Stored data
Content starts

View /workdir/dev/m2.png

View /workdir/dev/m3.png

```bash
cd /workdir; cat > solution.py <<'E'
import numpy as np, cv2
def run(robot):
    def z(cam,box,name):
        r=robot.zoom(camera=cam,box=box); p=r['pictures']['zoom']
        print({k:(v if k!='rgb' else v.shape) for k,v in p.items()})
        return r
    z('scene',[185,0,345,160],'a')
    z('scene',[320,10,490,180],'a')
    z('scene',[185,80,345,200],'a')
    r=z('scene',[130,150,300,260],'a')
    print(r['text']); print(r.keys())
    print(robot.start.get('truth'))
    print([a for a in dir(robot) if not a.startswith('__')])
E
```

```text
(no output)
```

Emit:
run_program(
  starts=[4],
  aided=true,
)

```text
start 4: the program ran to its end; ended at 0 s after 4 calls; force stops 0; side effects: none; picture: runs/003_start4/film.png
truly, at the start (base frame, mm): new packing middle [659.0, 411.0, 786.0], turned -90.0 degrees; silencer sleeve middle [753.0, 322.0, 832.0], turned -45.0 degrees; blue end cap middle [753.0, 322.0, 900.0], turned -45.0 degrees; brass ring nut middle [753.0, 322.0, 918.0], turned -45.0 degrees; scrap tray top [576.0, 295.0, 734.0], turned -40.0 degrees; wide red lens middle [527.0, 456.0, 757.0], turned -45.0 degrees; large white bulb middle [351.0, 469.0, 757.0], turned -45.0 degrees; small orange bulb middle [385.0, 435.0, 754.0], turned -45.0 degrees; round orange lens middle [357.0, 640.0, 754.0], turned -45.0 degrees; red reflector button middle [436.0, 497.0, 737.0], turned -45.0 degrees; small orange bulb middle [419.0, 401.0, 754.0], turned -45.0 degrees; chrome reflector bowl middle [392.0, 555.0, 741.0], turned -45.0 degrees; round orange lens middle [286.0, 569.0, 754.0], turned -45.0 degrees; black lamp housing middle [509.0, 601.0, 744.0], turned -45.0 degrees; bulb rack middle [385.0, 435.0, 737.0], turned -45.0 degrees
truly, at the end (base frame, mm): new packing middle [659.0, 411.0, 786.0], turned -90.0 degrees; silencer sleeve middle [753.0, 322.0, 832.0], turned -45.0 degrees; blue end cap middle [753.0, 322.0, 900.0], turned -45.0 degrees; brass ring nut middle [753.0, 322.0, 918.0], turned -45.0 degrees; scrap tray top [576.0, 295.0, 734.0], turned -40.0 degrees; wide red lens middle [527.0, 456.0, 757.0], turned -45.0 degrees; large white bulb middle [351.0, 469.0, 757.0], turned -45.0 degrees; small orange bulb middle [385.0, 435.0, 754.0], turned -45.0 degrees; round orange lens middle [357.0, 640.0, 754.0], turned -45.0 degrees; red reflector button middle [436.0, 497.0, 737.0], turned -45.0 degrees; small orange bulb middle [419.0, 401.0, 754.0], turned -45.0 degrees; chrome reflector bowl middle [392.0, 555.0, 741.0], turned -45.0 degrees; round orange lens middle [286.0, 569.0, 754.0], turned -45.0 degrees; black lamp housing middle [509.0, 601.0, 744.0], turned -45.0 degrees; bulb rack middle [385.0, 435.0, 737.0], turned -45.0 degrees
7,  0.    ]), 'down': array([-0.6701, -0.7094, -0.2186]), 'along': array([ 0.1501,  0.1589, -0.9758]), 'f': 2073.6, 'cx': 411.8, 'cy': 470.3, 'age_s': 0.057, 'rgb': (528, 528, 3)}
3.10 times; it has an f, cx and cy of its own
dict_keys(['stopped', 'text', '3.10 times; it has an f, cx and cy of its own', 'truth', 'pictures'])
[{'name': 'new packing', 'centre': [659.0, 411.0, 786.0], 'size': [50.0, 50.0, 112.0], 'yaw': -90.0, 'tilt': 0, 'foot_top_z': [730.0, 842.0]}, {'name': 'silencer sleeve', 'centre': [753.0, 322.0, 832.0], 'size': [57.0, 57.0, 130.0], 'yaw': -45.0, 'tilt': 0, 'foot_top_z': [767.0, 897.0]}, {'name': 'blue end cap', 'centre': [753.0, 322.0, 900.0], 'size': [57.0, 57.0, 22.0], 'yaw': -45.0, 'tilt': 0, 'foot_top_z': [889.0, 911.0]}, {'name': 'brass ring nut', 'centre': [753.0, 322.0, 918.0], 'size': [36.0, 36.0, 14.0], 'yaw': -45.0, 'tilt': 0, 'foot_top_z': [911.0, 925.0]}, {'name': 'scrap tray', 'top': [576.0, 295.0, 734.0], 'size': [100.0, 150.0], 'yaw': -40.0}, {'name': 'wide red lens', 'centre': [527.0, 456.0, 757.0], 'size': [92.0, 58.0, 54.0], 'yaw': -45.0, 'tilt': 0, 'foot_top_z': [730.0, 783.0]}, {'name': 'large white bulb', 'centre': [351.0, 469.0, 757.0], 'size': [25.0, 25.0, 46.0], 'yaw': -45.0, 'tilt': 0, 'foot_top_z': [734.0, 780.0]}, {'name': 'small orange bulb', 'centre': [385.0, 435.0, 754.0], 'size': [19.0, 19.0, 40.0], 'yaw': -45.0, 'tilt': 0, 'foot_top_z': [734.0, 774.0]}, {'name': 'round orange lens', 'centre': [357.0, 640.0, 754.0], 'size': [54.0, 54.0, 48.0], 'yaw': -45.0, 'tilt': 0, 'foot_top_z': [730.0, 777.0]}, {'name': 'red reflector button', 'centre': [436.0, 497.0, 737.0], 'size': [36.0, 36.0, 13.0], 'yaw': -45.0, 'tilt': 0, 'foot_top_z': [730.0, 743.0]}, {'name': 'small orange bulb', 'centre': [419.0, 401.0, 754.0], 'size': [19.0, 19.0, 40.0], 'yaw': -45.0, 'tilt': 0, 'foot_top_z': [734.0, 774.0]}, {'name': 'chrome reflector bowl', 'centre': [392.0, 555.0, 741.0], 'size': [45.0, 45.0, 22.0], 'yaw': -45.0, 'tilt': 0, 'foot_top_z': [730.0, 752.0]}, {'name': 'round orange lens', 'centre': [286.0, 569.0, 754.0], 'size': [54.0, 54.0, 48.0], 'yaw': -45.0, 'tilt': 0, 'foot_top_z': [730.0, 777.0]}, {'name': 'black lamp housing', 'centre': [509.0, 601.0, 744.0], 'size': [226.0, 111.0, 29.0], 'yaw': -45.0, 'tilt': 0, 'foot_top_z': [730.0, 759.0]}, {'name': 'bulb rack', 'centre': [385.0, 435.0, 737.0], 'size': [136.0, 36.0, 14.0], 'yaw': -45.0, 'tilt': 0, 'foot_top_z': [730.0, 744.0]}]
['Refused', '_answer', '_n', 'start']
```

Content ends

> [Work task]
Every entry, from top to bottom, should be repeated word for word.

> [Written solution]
View /workdir/dev/m2.png

View /workdir/dev/m3.png

```bash
cd /workdir; cat > solution.py <<'E'
import numpy as np, cv2
def run(robot):
    def z(cam,box,name):
        r=robot.zoom(camera=cam,box=box); p=r['pictures']['zoom']
        print({k:(v if k!='rgb' else v.shape) for k,v in p.items()})
        return r
    z('scene',[185,0,345,160],'a')
    z('scene',[320,10,490,180],'a')
    z('scene',[185,80,345,200],'a')
    r=z('scene',[130,150,300,260],'a')
    print(r['text']); print(r.keys())
    print(robot.start.get('truth'))
    print([a for a in dir(robot) if not a.startswith('__')])
E
```

```text
(no output)
```

Emit:
run_program(
  starts=[4],
  aided=true,
)

```text
start 4: the program ran to its end; ended at 0 s after 4 calls; force stops 0; side effects: none; picture: runs/003_start4/film.png
truly, at the start (base frame, mm): new packing middle [659.0, 411.0, 786.0], turned -90.0 degrees; silencer sleeve middle [753.0, 322.0, 832.0], turned -45.0 degrees; blue end cap middle [753.0, 322.0, 900.0], turned -45.0 degrees; brass ring nut middle [753.0, 322.0, 918.0], turned -45.0 degrees; scrap tray top [576.0, 295.0, 734.0], turned -40.0 degrees; wide red lens middle [527.0, 456.0, 757.0], turned -45.0 degrees; large white bulb middle [351.0, 469.0, 757.0], turned -45.0 degrees; small orange bulb middle [385.0, 435.0, 754.0], turned -45.0 degrees; round orange lens middle [357.0, 640.0, 754.0], turned -45.0 degrees; red reflector button middle [436.0, 497.0, 737.0], turned -45.0 degrees; small orange bulb middle [419.0, 401.0, 754.0], turned -45.0 degrees; chrome reflector bowl middle [392.0, 555.0, 741.0], turned -45.0 degrees; round orange lens middle [286.0, 569.0, 754.0], turned -45.0 degrees; black lamp housing middle [509.0, 601.0, 744.0], turned -45.0 degrees; bulb rack middle [385.0, 435.0, 737.0], turned -45.0 degrees
truly, at the end (base frame, mm): new packing middle [659.0, 411.0, 786.0], turned -90.0 degrees; silencer sleeve middle [753.0, 322.0, 832.0], turned -45.0 degrees; blue end cap middle [753.0, 322.0, 900.0], turned -45.0 degrees; brass ring nut middle [753.0, 322.0, 918.0], turned -45.0 degrees; scrap tray top [576.0, 295.0, 734.0], turned -40.0 degrees; wide red lens middle [527.0, 456.0, 757.0], turned -45.0 degrees; large white bulb middle [351.0, 469.0, 757.0], turned -45.0 degrees; small orange bulb middle [385.0, 435.0, 754.0], turned -45.0 degrees; round orange lens middle [357.0, 640.0, 754.0], turned -45.0 degrees; red reflector button middle [436.0, 497.0, 737.0], turned -45.0 degrees; small orange bulb middle [419.0, 401.0, 754.0], turned -45.0 degrees; chrome reflector bowl middle [392.0, 555.0, 741.0], turned -45.0 degrees; round orange lens middle [286.0, 569.0, 754.0], turned -45.0 degrees; black lamp housing middle [509.0, 601.0, 744.0], turned -45.0 degrees; bulb rack middle [385.0, 435.0, 737.0], turned -45.0 degrees
7,  0.    ]), 'down': array([-0.6701, -0.7094, -0.2186]), 'along': array([ 0.1501,  0.1589, -0.9758]), 'f': 2073.6, 'cx': 411.8, 'cy': 470.3, 'age_s': 0.057, 'rgb': (528, 528, 3)}
3.10 times; it has an f, cx and cy of its own
dict_keys(['stopped', 'text', '3.10 times; it has an f, cx and cy of its own', 'truth', 'pictures'])
[{'name': 'new packing', 'centre': [659.0, 411.0, 786.0], 'size': [50.0, 50.0, 112.0], 'yaw': -90.0, 'tilt': 0, 'foot_top_z': [730.0, 842.0]}, {'name': 'silencer sleeve', 'centre': [753.0, 322.0, 832.0], 'size': [57.0, 57.0, 130.0], 'yaw': -45.0, 'tilt': 0, 'foot_top_z': [767.0, 897.0]}, {'name': 'blue end cap', 'centre': [753.0, 322.0, 900.0], 'size': [57.0, 57.0, 22.0], 'yaw': -45.0, 'tilt': 0, 'foot_top_z': [889.0, 911.0]}, {'name': 'brass ring nut', 'centre': [753.0, 322.0, 918.0], 'size': [36.0, 36.0, 14.0], 'yaw': -45.0, 'tilt': 0, 'foot_top_z': [911.0, 925.0]}, {'name': 'scrap tray', 'top': [576.0, 295.0, 734.0], 'size': [100.0, 150.0], 'yaw': -40.0}, {'name': 'wide red lens', 'centre': [527.0, 456.0, 757.0], 'size': [92.0, 58.0, 54.0], 'yaw': -45.0, 'tilt': 0, 'foot_top_z': [730.0, 783.0]}, {'name': 'large white bulb', 'centre': [351.0, 469.0, 757.0], 'size': [25.0, 25.0, 46.0], 'yaw': -45.0, 'tilt': 0, 'foot_top_z': [734.0, 780.0]}, {'name': 'small orange bulb', 'centre': [385.0, 435.0, 754.0], 'size': [19.0, 19.0, 40.0], 'yaw': -45.0, 'tilt': 0, 'foot_top_z': [734.0, 774.0]}, {'name': 'round orange lens', 'centre': [357.0, 640.0, 754.0], 'size': [54.0, 54.0, 48.0], 'yaw': -45.0, 'tilt': 0, 'foot_top_z': [730.0, 777.0]}, {'name': 'red reflector button', 'centre': [436.0, 497.0, 737.0], 'size': [36.0, 36.0, 13.0], 'yaw': -45.0, 'tilt': 0, 'foot_top_z': [730.0, 743.0]}, {'name': 'small orange bulb', 'centre': [419.0, 401.0, 754.0], 'size': [19.0, 19.0, 40.0], 'yaw': -45.0, 'tilt': 0, 'foot_top_z': [734.0, 774.0]}, {'name': 'chrome reflector bowl', 'centre': [392.0, 555.0, 741.0], 'size': [45.0, 45.0, 22.0], 'yaw': -45.0, 'tilt': 0, 'foot_top_z': [730.0, 752.0]}, {'name': 'round orange lens', 'centre': [286.0, 569.0, 754.0], 'size': [54.0, 54.0, 48.0], 'yaw': -45.0, 'tilt': 0, 'foot_top_z': [730.0, 777.0]}, {'name': 'black lamp housing', 'centre': [509.0, 601.0, 744.0], 'size': [226.0, 111.0, 29.0], 'yaw': -45.0, 'tilt': 0, 'foot_top_z': [730.0, 759.0]}, {'name': 'bulb rack', 'centre': [385.0, 435.0, 737.0], 'size': [136.0, 36.0, 14.0], 'yaw': -45.0, 'tilt': 0, 'foot_top_z': [730.0, 744.0]}]
['Refused', '_answer', '_n', 'start']
```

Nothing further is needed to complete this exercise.